No julgamento do processo de nº 5684858.78.2019.8.09.0051, o juízo da 10ª Vara Cível de Goiânia/GO considerou ilegal a exigência de pedido mínimo em restaurantes cadastrados na plataforma iFood. A decisão, proferida pela juíza Elaine Christina Alencastro Veiga Araujo, determinou a eliminação progressiva dessa prática, além de condenar a empresa ao pagamento de R$ 5,4 milhões por dano moral coletivo. O montante será revertido ao Fundo Estadual de Defesa do Consumidor.
No caso em tela, o Ministério Público do Estado de Goiás (MP/GO) instaurou inquérito civil para investigar a conduta da plataforma, argumentando que a imposição de um valor mínimo de pedido constituiria prática abusiva. Segundo o órgão, tal exigência fere o Código de Defesa do Consumidor (CDC), pois impõe desvantagem excessiva ao consumidor e restringe sua liberdade de escolha.
Antes de ingressar com a ação civil pública, o MP/GO, em conjunto com a Defensoria Pública do Estado de Goiás e o Ministério Público Federal (MPF), expediu recomendação para que a plataforma eliminasse a exigência. Diante da não adesão à orientação, o caso foi levado ao Judiciário.
Em sua defesa, o iFood sustentou que atua apenas como intermediário entre consumidores e estabelecimentos comerciais, deixando a critério dos restaurantes a decisão sobre a existência de um pedido mínimo. Argumentou ainda que a prática visa garantir a viabilidade econômica do serviço e que a plataforma oferece diversas opções de restaurantes que não exigem um valor mínimo, assegurando a liberdade de escolha ao consumidor.
A empresa também alegou que não há comprovação de dano moral coletivo, uma vez que os consumidores não são obrigados a utilizar a plataforma e possuem alternativas para realizar suas compras.
Ao analisar o caso, a magistrada afastou os argumentos da empresa, destacando a legitimidade do MP/GO para atuar na defesa de interesses coletivos. Segundo a juíza, o iFood integra a cadeia de fornecimento de serviços ao estabelecer as regras aplicadas às compras realizadas por meio da plataforma. Dessa forma, mesmo que a definição do pedido mínimo seja feita pelos restaurantes, a empresa responde solidariamente pelos efeitos dessa prática.
A decisão baseou-se no artigo 39, inciso I, do CDC, que proíbe condicionar a venda de um produto ou serviço à aquisição de outro sem justa causa. A juíza entendeu que a imposição de um valor mínimo induz o consumidor a comprar mais do que deseja, caracterizando venda casada.

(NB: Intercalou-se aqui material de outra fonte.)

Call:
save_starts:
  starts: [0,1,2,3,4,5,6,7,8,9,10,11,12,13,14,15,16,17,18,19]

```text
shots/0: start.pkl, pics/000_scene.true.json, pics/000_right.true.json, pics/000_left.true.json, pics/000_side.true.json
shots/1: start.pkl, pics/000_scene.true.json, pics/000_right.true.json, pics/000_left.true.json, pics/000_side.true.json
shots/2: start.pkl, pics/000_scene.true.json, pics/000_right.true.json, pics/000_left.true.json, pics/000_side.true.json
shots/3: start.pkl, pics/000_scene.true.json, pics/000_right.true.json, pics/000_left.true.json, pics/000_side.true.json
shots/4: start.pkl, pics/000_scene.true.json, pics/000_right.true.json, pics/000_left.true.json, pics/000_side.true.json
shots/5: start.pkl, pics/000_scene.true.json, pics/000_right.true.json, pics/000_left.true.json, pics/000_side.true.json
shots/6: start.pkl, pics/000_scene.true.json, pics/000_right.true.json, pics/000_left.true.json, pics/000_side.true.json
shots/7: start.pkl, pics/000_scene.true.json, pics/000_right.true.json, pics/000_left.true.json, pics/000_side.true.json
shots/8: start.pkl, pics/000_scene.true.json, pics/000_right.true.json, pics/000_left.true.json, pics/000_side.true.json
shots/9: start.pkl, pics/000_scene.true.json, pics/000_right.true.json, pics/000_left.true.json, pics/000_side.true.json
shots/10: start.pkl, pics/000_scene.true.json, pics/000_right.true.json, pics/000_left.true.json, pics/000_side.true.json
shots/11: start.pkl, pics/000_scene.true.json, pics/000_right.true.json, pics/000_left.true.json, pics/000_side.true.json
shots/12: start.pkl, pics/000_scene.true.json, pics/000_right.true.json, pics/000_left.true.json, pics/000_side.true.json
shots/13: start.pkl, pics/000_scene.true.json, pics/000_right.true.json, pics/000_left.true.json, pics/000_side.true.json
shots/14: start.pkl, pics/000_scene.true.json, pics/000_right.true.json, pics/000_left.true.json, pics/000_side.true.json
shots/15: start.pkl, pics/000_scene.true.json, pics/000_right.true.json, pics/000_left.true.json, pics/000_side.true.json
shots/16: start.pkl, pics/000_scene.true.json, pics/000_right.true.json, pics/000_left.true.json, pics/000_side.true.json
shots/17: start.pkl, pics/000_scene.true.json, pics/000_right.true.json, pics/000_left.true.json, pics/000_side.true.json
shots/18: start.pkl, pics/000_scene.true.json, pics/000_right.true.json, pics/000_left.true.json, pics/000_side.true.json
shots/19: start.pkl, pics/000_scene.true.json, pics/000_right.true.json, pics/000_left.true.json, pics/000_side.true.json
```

Além disso, destacou que a empresa não apresentou dados concretos que justificassem a exigência, deixando de fornecer informações sobre sua política de precificação, o que reforçou a presunção de irregularidade na prática.
Com base nesses elementos, foi determinado que o iFood remova gradualmente a exigência de pedido mínimo, seguindo um cronograma escalonado de redução a cada seis meses. Inicialmente, o valor mínimo deverá ser reduzido para R$ 30,00, posteriormente para R$ 20,00, R$ 10,00 e, finalmente, eliminado em até 18 meses. O descumprimento da decisão sujeitará a empresa a multa de R$ 1 milhão por etapa não cumprida.
Ademais, a condenação ao pagamento de R$ 5,4 milhões por dano moral coletivo foi fundamentada no impacto da prática sobre milhões de consumidores que utilizam regularmente a plataforma. O valor foi estabelecido com base no número de estabelecimentos cadastrados no iFood e na média dos valores mínimos exigidos para pedidos. A decisão judicial reflete a preocupação do judiciário com a garantia de transparência nas práticas comerciais, sob o argumento de ser pertinente coibir a imposição de barreiras ao acesso a serviços. A condenação por dano moral coletivo, por sua vez, enfatiza o entendimento de aplicação da legislação consumerista à relação em discussão, bem como da existência de impacto da conduta sobre um grande número de consumidores, o que reforça a necessidade de maior atenção ao tema sobretudo pelas plataformas digitais.